Crosley schüttelte den Kopf. »Nichts, Sir. Ich hörte, daß Sie aus dem Tiefschlaf kämen und dachte…«
»… und dachte, daß ich Ihnen die Verantwortung wieder zuschieben könnte«, fuhr der Colonel fort. »Das war es doch, was Sie sagen wollten, nicht wahr? In Ordnung, Leutnant, wahrscheinlich hätte ich an Ihrer Stelle das gleiche getan. Holen Sie Breckenridge.«
»Ja, Sir.«
Leutnant Crosley grüßte zackig und verließ den Raum. Wharton, allein zurückgeblieben, schüttelte den Kopf. Das kam also beim hundertjährigen Frieden in der Milchstraße heraus. Junge Burschen wie Crosley wußten nicht einmal, was Krieg bedeutete. Und eine Gruppe von Fremden glaubte, einfach auf einem Vorposten der Erde landen zu können, ohne sich die Erlaubnis dazu zu holen. Wharton seufzte. Er spürte das Alter und gab zu, sich gewünscht zu haben, daß er die letzten Jahre ohne Zwischenfälle auf seinem Posten verbrachte. Er war nahe der 125-Jahr-Grenze; die Zwangspensionierung kam im Alter von 130 Jahren. Und er brauchte täglich nur eine halbe Stunde Tiefschlaf, um seiner Aufgabe gerecht zu werden. Gut, es würde also einen Zwischenfall geben, mochte er es wünschen oder nicht. Colonel Wharton richtete sich auf und reckte die Schultern.

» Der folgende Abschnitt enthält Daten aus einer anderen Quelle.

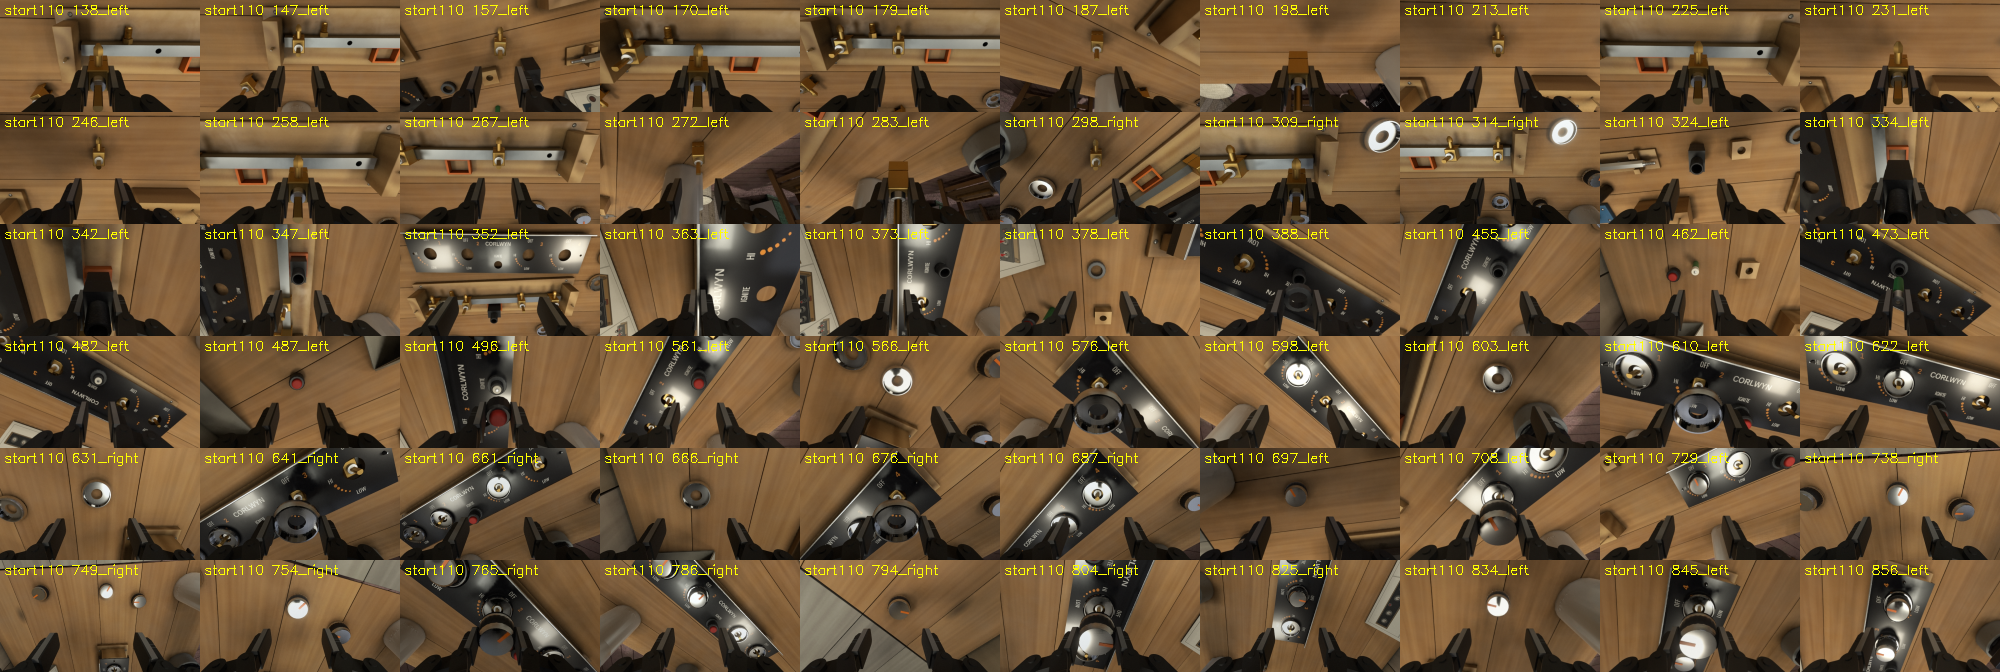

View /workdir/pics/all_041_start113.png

Captain Breckenridge betrat den Raum. Der Fremdsprachler war mittelgroß und breitschultrig. Über einer hohen Stirn leuchtete brandrotes Haar.
»Sir?«
»Breckenridge, Sie behaupten, das fremde Schiff habe zu Ihnen in Fawd gesprochen?«
»In einem fawdesischen Dialekt, Sir.«
»Das möchte ich mit Sicherheit wissen. Woher kommt das Schiff? Die Fawd-Konföderation wird kaum das Risiko eingehen, mit einem Schiff auf einem von der Erde besetzten Planeten zu landen. Es sei denn, sie wollten einen Krieg provozieren.«
Breckenridge sagte: »Es sind keine Fawds, Sir. Sie sprechen nur einen verwandten Dialekt. Viele Völker im Fawd-Sektor sprechen Fawdesisch, ohne der Konföderation anzugehören.«
»Was Sie sagen, ist mir bekannt«, sagte der Colonel. »Ich will wissen, wo diese Leute herkommen.«
»Ich könnte bestenfalls eine Vermutung aussprechen.«
»Schießen Sie los!«
»Sie kommen vom westlichen Zipfel des fawdesischen Sprachsektors. Das geht klar aus den Vokaländerungen hervor. Dort draußen gibt es drei Rassen, die fawdesisch sprechen: die Cyross, die Halivanu und die Dortmuni.«Breckenridge zählte sie an den Fingern ab. »Die Cyross sind ein Volk mit wenig entwickelter Technik. Sie würden nie Schiffe über diese Entfernung schicken. Die Dortmuni verhalten sich passiv und sind nicht kriegerisch veranlagt. Auch sie würden keinen Streit vom Zaun brechen. Bleiben die Halivanu, denen man es zutrauen kann, daß sie mit einem Schiff auf dem Plateau landen. Sie wissen natürlich, was man über sie erzählt…«
»Legenden, sonst nichts«, sagte Wharton wegwerfend.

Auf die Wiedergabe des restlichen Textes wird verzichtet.